The earliest manifestations of the dark side of Mr. Peel are perhaps bound to the period during which he worked at radios in the USA, as a disc-jockey and a journalist. However, possibly, bad thoughts started to torment his mind before, when he was a teenager, after that he had been a victim of sexual rape at school. Mr. Peel didn’t become a homosexual, but, as he wrote in his self-biography, forced a 13-year-old girl to oral sex. Successively, in the year 1965, he married an American girl, Shirley Anne Milburn, who was only 15. A divorce followed in the year 1973, and some years later Mrs. Milburn committed suicide. Back to the UK, he abused and made pregnant Miss Jane Nevin, who was 15 too. As I have deduced, Mr. Peel’s sexual life came back to normality in the year 1974, when he married Miss Sheila Gilhooly, from whom he had two boys and two girls. I can also add that, even if Mr. Peel was not addicted to recreational drugs, he was a notable drinker of wine, since the years spent in the USA. He didn’t stop drinking after the diagnosis of insulin-dependent diabetes, at the age of 62, despite of a medical warning, and died three years later.

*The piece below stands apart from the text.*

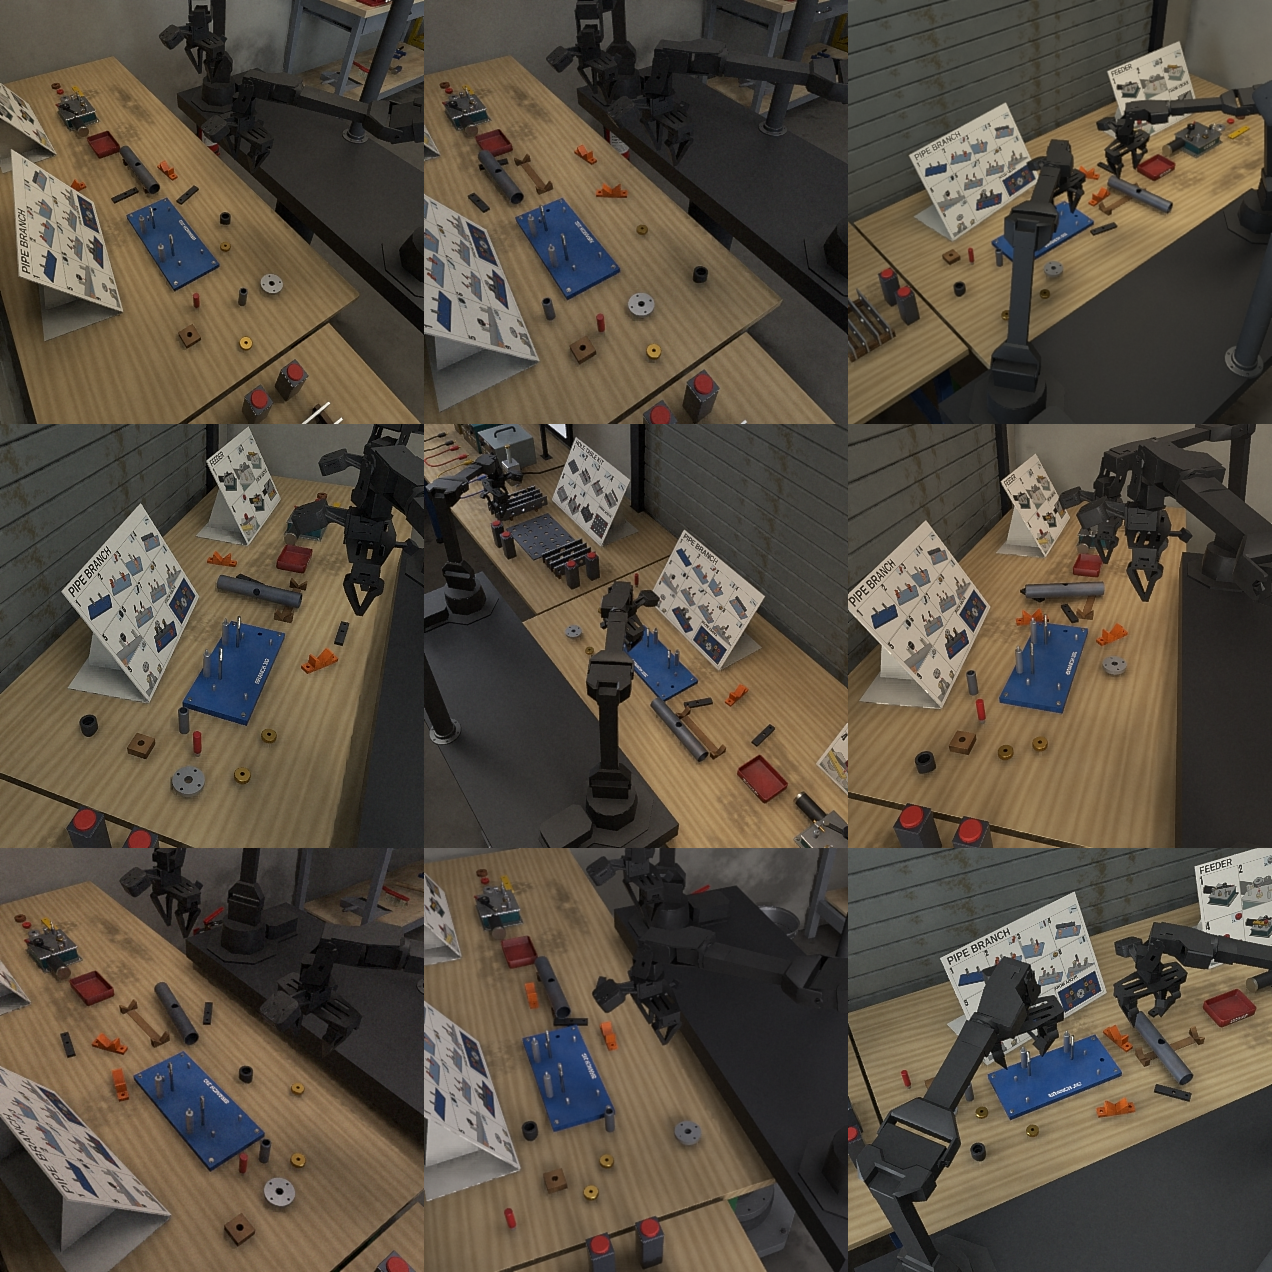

The inscription on the gravestone of Mr. Peel, reported at the beginning of the article, was chosen by himself. It’s a clear demonstration that teenage sins have deeply shaped his mind, and that regrets and remorse never abandoned him. At this point, I can evidence and underline the two main features of Mr. Peel’s musical tastes: by one side, his incredible openness to everything recalling the freshness of a teenager; to the other side, the many contradictions of his psyche, continually fighting between opposite impulses.

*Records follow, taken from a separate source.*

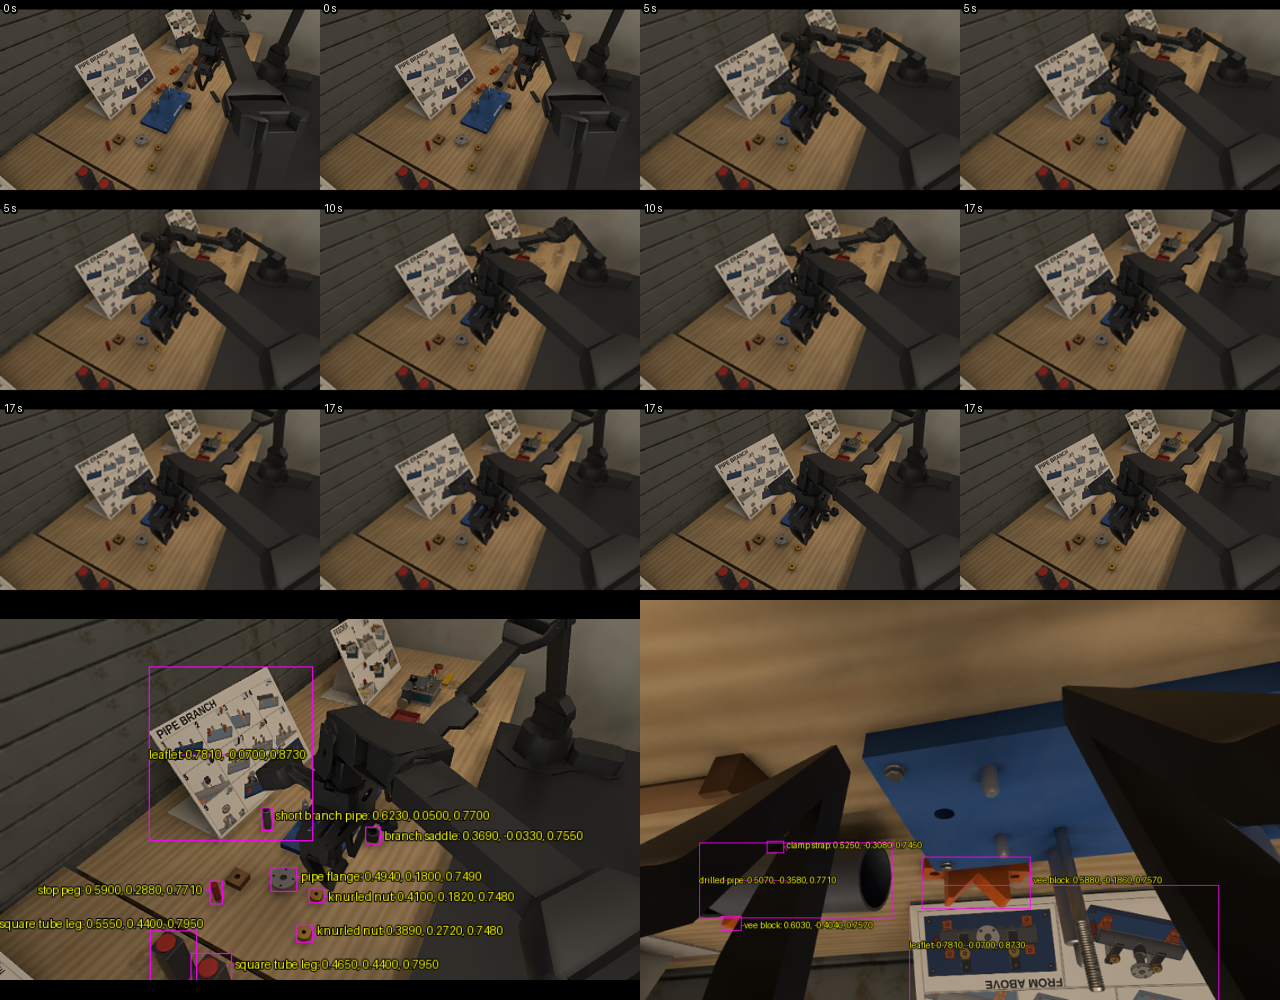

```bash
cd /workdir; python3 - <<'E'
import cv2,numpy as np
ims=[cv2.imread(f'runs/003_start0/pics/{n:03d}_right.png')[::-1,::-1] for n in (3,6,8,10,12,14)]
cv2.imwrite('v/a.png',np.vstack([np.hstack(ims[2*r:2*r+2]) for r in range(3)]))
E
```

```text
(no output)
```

In conclusion, the energy of internal conflicts has made John Peel the mentor of many new musical genres, such as EDM and drum ’n’ bass. In Italy, Germany, and Austria, there are many aficionados of a sub-genre of EDM, named “cosmic disco”. I’m sure that, without the contribution of John Peel, cosmic disco would never have been “invented”. The mix of the page is an application of that conviction. All of the tracks of the playlist have been promoted by the great British DJ.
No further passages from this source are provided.